Я терпеть не могла, когда сестра извращала факты. Обычно я начинала спорить, но сейчас так устала от таскания мебели, что больше всего мне хотелось просто лечь на матрас. Хорошо, что она его застелила.
В рюкзаке сестры, кроме покрывала, лежала бутылка бургундского, украденная из винного погреба Евы. Странно. Линдли не пила сама и терпеть не могла тех, кто употреблял спиртное.
— Что ты задумала? — спросила я.
— Увидишь.
У Линдли не было штопора, поэтому она взяла палочку и протолкнула пробку в бутылку. Вино потекло через край, и немного попало на футболку, так что Линдли разозлилась. Она подошла к окну и выплеснула содержимое бутылки в воду. Я наблюдала, как темно-красное пятно становится розовым, потом серым, а затем исчезает. Было приятно наблюдать, как вино теряет свою силу. Я подумала, может быть, это ритуал исцеления, Линдли изгоняет алкогольного демона, который довлеет над жизнью ее семьи, — что-то в этом роде. Но потом сестра села на матрас, скрутила себе косячок, и моя теория пошла прахом.
Мне захотелось намекнуть, что ситуация исполнена иронии, но Линдли вряд ли бы меня поняла. И потом, я действительно не знала, что это за ритуал с бутылкой, а потому промолчала. Я начала нервничать — не столько из-за того, что сестра собиралась выкурить косячок (почти все мои знакомые этим баловались), сколько из-за того, что я была очень «правильным» подростком, — и меня это смущало. Я пробовала курить травку минувшим летом, с Линдли, и ничего особого не почувствовала, только закашлялась и у меня сразу испортилось настроение.
Я снова начала сердиться.
— Вот что мы здесь построили? Опиумную курильню?
— Это не опиум.
— Ты меня поняла.
— Не надо преувеличений.
Я отошла и села как можно дальше от нее, у окна, на лучшем из двух кресел, которые мы притащили от Евы. На сиденье не осталось поперечин, поэтому я устроилась на краешке, чтобы не провалиться.

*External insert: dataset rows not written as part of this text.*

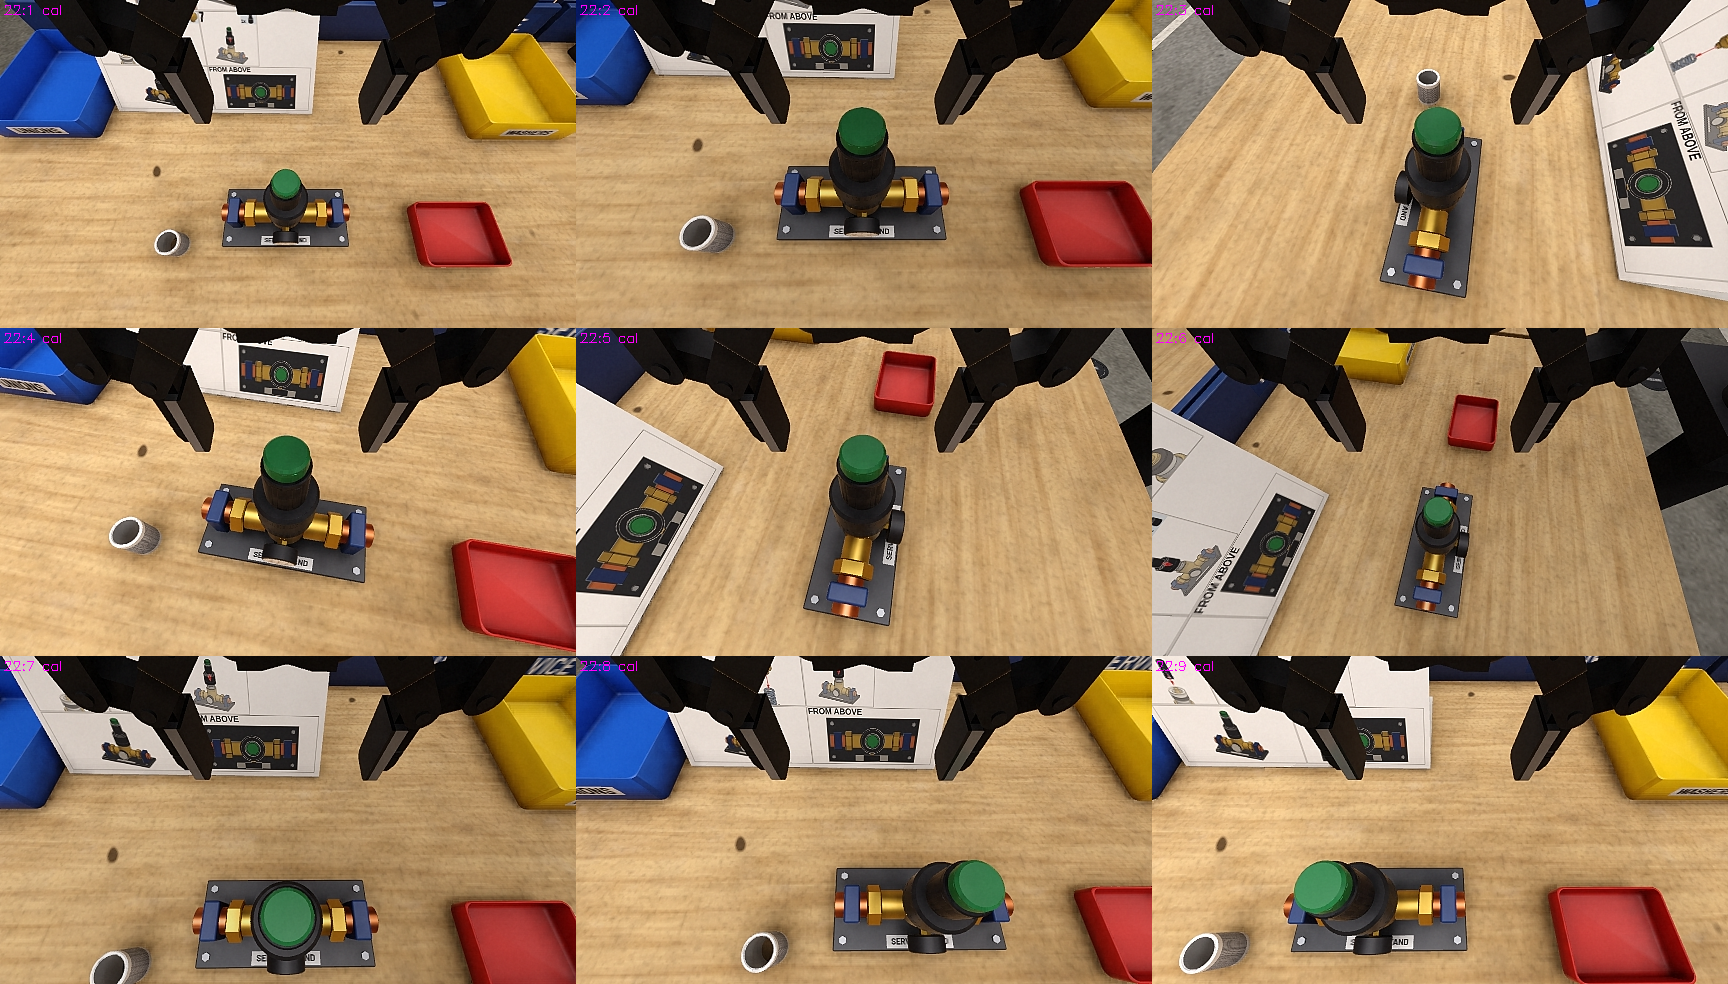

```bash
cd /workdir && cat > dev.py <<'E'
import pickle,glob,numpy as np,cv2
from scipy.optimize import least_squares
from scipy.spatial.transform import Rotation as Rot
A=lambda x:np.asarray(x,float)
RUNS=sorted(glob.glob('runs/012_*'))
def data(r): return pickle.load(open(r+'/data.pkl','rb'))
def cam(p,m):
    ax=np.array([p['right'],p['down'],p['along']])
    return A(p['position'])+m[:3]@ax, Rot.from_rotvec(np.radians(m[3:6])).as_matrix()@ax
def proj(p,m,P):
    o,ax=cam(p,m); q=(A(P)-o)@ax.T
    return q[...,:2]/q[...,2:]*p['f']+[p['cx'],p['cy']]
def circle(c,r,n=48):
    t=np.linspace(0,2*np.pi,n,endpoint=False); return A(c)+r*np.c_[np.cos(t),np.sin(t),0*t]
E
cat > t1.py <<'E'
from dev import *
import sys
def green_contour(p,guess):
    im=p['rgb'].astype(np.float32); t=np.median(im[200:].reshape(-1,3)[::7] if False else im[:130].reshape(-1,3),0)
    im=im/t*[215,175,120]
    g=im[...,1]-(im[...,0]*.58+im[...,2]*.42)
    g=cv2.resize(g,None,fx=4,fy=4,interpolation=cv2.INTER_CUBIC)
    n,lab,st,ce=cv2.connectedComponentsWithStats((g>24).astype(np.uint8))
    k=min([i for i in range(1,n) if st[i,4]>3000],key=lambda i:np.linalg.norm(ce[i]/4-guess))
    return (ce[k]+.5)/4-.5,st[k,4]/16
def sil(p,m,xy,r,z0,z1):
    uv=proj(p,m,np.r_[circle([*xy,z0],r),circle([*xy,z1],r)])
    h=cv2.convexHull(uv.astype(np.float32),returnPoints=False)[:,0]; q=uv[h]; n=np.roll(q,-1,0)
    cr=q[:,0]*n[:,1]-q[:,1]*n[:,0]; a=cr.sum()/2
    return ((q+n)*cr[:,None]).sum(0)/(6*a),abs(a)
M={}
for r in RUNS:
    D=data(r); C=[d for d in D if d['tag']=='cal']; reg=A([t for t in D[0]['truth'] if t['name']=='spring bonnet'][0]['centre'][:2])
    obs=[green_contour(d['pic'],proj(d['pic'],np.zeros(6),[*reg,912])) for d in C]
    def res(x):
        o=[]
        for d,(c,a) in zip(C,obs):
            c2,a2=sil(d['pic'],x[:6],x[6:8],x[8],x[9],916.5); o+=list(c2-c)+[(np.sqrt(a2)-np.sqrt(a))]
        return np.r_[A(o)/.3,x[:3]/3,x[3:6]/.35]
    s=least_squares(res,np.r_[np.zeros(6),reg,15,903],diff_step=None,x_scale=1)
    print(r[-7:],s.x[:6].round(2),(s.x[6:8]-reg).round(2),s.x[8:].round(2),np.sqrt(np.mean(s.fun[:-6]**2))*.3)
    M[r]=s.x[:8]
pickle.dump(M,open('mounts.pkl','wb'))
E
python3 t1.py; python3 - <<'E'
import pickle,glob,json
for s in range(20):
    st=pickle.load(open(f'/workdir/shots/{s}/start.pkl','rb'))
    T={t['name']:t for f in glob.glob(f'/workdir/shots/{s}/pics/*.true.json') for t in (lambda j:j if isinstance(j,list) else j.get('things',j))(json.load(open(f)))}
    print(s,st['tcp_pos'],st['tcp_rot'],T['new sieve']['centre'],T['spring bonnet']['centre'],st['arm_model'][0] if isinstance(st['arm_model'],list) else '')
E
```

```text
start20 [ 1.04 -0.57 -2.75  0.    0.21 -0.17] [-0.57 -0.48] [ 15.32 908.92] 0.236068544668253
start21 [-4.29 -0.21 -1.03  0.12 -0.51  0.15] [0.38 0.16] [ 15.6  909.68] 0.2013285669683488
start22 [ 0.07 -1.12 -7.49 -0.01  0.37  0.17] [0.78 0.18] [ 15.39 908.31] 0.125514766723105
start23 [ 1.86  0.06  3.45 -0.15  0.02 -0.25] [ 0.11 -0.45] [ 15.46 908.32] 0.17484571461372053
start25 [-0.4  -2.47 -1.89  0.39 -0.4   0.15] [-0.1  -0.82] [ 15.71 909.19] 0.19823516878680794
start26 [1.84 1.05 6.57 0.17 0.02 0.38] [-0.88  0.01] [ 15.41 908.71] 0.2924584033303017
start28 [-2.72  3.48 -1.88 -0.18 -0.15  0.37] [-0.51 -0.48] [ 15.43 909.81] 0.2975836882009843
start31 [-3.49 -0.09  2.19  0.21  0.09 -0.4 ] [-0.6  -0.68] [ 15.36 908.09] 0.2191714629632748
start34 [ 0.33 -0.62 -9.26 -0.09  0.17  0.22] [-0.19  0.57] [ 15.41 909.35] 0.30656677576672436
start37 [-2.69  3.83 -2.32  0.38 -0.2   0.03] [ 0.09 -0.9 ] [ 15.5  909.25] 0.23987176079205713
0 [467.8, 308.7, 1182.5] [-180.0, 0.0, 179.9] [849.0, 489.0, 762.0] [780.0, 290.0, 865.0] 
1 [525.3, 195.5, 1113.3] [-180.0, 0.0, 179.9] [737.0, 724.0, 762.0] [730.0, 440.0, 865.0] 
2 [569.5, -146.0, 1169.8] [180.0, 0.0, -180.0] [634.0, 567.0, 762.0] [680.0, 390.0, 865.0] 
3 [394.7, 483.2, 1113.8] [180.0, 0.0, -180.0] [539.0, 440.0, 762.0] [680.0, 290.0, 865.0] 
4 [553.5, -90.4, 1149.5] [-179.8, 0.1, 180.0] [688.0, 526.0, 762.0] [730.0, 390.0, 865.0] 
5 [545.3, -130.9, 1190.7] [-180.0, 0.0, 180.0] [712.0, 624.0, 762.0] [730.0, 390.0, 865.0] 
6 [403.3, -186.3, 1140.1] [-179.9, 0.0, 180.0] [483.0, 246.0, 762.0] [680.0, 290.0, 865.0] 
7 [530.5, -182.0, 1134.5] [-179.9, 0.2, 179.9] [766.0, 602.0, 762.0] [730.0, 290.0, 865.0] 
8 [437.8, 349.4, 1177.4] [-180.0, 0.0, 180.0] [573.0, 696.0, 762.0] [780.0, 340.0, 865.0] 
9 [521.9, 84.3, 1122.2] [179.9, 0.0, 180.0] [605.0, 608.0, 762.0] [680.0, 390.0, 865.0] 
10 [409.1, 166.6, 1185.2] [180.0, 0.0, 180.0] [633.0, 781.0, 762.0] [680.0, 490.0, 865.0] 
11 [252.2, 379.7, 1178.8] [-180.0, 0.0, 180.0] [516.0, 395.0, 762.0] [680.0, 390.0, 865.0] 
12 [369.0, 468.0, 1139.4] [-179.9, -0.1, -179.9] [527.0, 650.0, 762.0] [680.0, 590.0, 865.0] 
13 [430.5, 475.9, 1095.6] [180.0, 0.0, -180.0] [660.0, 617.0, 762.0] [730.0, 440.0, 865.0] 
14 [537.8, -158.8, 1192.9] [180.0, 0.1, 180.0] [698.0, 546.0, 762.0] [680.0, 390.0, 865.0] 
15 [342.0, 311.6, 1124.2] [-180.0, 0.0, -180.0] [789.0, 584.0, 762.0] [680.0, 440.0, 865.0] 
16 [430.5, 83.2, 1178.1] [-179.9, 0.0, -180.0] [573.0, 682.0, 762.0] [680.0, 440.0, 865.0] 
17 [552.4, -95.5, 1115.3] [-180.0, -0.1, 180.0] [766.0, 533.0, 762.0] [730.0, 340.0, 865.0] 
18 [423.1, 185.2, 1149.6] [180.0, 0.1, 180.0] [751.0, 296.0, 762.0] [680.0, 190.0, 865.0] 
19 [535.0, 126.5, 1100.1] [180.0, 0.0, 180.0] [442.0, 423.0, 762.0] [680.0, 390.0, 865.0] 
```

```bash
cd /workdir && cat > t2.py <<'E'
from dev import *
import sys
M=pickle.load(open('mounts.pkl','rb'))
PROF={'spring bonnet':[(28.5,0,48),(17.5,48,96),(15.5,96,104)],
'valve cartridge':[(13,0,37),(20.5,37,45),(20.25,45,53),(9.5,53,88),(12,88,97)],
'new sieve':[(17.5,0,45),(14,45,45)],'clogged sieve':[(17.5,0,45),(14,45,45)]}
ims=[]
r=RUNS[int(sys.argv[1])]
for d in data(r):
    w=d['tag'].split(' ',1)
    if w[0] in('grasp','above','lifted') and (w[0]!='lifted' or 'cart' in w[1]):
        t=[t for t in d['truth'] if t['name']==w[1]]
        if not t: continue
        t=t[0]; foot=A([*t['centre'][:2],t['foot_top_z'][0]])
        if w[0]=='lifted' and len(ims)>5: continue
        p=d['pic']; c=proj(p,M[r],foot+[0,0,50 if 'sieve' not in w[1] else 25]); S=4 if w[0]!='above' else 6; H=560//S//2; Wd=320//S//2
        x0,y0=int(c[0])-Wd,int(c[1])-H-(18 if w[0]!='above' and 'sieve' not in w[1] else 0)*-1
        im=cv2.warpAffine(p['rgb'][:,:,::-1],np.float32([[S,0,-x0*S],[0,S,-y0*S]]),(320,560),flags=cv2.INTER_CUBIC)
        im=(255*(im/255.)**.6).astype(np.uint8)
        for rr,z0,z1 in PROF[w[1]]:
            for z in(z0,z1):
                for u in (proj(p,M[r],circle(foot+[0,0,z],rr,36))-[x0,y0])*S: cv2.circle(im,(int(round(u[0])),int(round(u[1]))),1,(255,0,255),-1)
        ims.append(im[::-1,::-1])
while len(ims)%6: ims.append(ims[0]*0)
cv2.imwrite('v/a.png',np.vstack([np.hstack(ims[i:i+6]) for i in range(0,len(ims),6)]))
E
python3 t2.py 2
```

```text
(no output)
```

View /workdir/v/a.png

Я нахмурилась. Линдли глубоко затянулась, потом встала и двинулась ко мне. Я решила, что она собирается на меня дыхнуть. Мы уже испробовали этот способ минувшим летом, но он не сработал — мои волосы и одежда всего лишь провоняли марихуаной. Но, вместо того чтобы дунуть, Линдли наклонилась и поцеловала меня в губы. По крайней мере мне так показалось. Я оттолкнула сестру, и она засмеялась, давясь дымом.
— Господи, Таунер, чего ты напрягаешься?..
— Иди на хрен. — Я пыталась сделать вид, будто совершенно спокойна.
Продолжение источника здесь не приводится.